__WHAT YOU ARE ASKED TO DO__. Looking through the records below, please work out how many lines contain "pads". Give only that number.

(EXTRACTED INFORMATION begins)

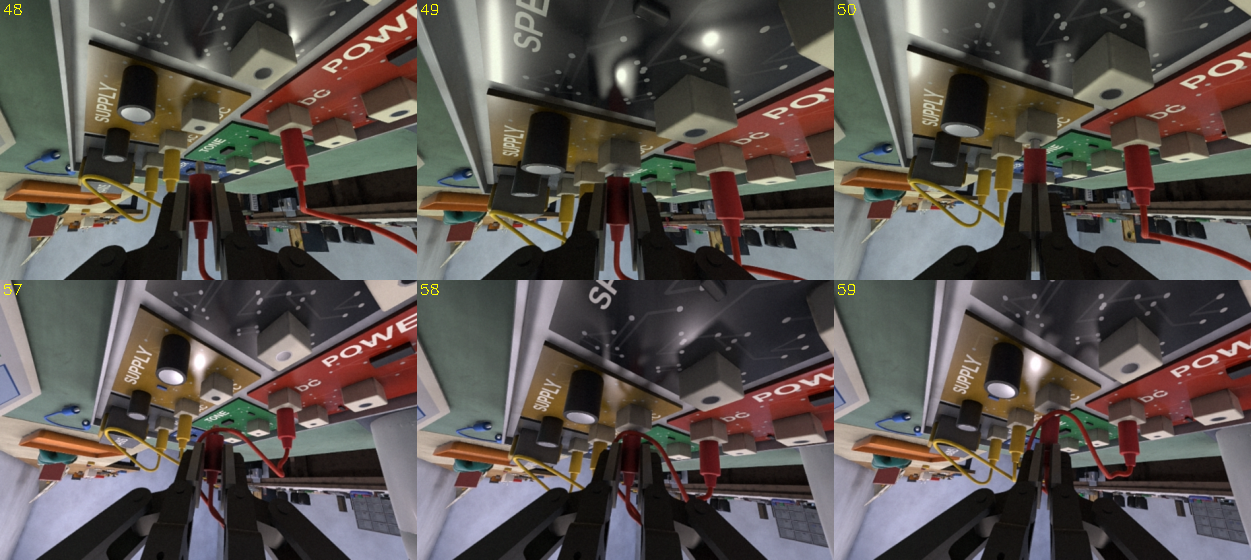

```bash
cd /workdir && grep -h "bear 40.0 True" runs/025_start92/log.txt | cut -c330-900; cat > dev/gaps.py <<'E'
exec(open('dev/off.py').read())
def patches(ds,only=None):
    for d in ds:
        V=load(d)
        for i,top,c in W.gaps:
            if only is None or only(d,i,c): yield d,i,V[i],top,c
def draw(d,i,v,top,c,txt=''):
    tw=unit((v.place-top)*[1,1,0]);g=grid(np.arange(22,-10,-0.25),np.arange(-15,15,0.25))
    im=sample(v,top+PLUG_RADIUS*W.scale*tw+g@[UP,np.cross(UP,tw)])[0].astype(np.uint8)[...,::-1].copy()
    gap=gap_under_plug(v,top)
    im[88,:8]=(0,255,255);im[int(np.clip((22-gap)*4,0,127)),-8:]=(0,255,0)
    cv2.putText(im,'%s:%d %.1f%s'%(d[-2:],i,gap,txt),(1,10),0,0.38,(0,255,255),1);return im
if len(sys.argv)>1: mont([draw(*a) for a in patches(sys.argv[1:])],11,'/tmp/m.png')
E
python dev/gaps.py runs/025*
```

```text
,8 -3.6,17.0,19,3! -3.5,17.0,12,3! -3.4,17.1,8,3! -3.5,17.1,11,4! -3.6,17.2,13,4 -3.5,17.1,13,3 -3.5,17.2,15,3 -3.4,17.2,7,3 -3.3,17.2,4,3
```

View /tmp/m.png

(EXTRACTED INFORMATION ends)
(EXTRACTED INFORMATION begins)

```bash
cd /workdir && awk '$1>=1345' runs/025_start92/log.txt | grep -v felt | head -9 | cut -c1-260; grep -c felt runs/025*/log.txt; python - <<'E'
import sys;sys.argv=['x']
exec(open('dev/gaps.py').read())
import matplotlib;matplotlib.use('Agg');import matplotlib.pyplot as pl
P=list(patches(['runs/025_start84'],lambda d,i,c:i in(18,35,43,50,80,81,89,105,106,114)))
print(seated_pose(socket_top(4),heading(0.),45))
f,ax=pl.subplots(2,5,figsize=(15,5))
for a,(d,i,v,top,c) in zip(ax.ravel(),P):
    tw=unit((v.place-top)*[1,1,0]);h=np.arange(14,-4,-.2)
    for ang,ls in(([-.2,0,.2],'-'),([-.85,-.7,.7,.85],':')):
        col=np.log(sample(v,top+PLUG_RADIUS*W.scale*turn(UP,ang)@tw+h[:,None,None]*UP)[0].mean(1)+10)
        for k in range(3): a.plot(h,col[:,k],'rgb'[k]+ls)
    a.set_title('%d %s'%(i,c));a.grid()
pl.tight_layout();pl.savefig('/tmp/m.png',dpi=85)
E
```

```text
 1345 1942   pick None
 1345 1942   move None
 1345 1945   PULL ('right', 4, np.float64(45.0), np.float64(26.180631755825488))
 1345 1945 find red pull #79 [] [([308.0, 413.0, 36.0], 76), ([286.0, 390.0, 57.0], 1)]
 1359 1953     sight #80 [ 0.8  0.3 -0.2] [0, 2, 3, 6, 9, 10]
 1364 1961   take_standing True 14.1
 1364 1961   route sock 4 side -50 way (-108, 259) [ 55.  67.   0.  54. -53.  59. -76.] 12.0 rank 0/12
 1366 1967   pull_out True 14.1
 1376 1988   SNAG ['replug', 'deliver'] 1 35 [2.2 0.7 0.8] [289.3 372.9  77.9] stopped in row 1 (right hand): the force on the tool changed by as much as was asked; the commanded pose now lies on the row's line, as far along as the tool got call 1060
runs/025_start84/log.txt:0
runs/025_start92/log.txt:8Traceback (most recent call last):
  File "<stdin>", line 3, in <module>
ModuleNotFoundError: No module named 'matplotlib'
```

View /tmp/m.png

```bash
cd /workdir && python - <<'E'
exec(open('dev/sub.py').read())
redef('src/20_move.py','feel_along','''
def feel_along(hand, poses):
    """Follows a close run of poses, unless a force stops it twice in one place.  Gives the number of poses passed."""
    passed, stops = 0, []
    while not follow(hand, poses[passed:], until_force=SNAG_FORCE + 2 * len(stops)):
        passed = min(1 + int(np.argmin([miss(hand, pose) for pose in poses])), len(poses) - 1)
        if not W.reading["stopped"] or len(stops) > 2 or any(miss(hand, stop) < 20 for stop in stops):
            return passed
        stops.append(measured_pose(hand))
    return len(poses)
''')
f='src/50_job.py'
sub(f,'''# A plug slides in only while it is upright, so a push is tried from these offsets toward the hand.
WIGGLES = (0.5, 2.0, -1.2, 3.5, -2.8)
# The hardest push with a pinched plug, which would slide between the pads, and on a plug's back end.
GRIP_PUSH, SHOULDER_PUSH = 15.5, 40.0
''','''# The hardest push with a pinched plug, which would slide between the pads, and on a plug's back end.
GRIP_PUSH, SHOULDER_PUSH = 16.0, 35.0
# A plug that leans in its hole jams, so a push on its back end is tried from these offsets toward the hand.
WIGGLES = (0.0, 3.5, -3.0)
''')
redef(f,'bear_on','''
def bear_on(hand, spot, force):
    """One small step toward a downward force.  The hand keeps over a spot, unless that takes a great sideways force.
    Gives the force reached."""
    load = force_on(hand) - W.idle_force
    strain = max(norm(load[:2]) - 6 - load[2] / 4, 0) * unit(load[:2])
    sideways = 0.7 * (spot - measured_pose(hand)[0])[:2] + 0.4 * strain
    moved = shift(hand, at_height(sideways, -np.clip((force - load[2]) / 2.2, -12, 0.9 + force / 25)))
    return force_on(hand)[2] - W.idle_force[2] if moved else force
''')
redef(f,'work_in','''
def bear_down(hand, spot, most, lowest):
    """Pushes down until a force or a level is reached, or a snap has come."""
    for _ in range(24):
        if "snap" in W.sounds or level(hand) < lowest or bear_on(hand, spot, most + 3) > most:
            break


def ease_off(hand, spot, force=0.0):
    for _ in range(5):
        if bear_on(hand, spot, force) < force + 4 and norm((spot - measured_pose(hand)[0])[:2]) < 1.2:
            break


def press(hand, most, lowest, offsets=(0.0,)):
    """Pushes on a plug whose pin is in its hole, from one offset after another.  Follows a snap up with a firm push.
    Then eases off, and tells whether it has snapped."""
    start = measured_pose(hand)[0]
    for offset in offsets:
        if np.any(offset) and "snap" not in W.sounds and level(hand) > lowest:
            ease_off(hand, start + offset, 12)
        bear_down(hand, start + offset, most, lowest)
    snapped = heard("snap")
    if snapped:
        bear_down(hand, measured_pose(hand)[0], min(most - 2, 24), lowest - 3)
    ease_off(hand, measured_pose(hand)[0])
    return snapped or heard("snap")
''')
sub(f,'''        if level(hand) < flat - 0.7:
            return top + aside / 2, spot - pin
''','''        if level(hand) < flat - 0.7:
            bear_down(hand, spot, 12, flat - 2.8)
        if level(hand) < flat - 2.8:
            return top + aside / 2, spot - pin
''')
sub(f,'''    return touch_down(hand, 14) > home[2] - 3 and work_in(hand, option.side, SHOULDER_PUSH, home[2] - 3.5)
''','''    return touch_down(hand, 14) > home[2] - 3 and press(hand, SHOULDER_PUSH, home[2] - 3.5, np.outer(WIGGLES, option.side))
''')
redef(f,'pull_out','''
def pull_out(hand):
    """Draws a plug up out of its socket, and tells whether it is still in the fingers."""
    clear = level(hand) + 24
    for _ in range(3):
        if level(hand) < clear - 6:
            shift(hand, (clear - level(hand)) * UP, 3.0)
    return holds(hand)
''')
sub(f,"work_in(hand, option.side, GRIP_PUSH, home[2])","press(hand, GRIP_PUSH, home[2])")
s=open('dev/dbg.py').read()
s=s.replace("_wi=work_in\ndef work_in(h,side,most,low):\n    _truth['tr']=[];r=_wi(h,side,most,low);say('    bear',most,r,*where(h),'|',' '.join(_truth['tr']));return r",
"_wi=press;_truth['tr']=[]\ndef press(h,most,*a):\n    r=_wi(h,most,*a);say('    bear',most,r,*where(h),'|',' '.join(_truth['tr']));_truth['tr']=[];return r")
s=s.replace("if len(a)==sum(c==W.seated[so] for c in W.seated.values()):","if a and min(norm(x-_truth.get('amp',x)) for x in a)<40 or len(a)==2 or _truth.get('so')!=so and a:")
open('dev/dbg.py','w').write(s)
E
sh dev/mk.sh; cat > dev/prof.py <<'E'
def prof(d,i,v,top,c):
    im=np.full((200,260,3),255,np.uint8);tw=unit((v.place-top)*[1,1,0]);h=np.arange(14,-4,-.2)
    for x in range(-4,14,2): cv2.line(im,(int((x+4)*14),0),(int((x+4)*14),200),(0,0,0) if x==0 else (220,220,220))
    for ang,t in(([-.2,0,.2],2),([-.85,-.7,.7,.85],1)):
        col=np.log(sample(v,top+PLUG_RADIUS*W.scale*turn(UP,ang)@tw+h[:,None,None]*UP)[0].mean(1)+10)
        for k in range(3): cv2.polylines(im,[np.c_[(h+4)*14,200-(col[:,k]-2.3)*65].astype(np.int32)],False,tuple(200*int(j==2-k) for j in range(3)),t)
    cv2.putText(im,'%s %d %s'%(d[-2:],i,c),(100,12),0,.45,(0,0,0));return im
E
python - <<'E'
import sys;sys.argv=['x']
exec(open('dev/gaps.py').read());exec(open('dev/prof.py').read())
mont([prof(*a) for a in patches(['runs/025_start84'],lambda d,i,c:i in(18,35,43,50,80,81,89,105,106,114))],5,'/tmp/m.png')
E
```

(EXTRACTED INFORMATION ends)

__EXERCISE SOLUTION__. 2